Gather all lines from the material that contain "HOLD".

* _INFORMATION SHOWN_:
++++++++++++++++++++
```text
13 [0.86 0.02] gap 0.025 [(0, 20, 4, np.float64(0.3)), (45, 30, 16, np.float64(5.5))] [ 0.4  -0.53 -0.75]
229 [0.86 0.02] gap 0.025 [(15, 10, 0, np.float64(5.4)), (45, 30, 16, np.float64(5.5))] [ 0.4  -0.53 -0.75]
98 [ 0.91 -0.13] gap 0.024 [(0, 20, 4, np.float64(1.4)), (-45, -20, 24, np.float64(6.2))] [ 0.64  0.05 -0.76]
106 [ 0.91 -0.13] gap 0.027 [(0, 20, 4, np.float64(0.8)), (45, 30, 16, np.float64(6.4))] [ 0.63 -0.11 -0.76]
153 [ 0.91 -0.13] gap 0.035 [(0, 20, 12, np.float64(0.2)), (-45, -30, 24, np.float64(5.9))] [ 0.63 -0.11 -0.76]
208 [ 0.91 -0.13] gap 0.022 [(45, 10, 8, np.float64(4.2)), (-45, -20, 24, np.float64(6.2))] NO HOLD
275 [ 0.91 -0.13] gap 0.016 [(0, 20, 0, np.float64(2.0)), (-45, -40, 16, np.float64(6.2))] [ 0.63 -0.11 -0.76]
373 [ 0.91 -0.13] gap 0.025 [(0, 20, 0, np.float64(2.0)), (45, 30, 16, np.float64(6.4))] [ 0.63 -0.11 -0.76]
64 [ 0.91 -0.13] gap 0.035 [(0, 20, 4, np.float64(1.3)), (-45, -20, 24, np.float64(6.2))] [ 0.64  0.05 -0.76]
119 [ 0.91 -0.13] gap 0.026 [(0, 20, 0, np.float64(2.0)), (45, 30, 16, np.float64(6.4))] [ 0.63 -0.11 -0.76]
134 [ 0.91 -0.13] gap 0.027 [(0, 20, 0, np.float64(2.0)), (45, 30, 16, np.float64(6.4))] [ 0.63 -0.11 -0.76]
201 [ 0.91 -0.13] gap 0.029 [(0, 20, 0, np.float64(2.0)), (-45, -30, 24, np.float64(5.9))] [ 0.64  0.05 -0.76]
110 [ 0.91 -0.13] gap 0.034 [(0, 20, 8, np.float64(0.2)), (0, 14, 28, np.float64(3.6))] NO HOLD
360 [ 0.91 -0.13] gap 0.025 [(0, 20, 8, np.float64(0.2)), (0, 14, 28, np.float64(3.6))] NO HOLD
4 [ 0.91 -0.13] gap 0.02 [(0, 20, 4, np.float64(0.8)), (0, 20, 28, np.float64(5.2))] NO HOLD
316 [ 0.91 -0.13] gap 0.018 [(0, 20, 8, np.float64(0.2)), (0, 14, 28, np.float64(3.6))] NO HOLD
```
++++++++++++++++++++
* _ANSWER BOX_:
208 [ 0.91 -0.13] gap 0.022 [(45, 10, 8, np.float64(4.2)), (-45, -20, 24, np.float64(6.2))] NO HOLD
110 [ 0.91 -0.13] gap 0.034 [(0, 20, 8, np.float64(0.2)), (0, 14, 28, np.float64(3.6))] NO HOLD
360 [ 0.91 -0.13] gap 0.025 [(0, 20, 8, np.float64(0.2)), (0, 14, 28, np.float64(3.6))] NO HOLD
4 [ 0.91 -0.13] gap 0.02 [(0, 20, 4, np.float64(0.8)), (0, 20, 28, np.float64(5.2))] NO HOLD
316 [ 0.91 -0.13] gap 0.018 [(0, 20, 8, np.float64(0.2)), (0, 14, 28, np.float64(3.6))] NO HOLD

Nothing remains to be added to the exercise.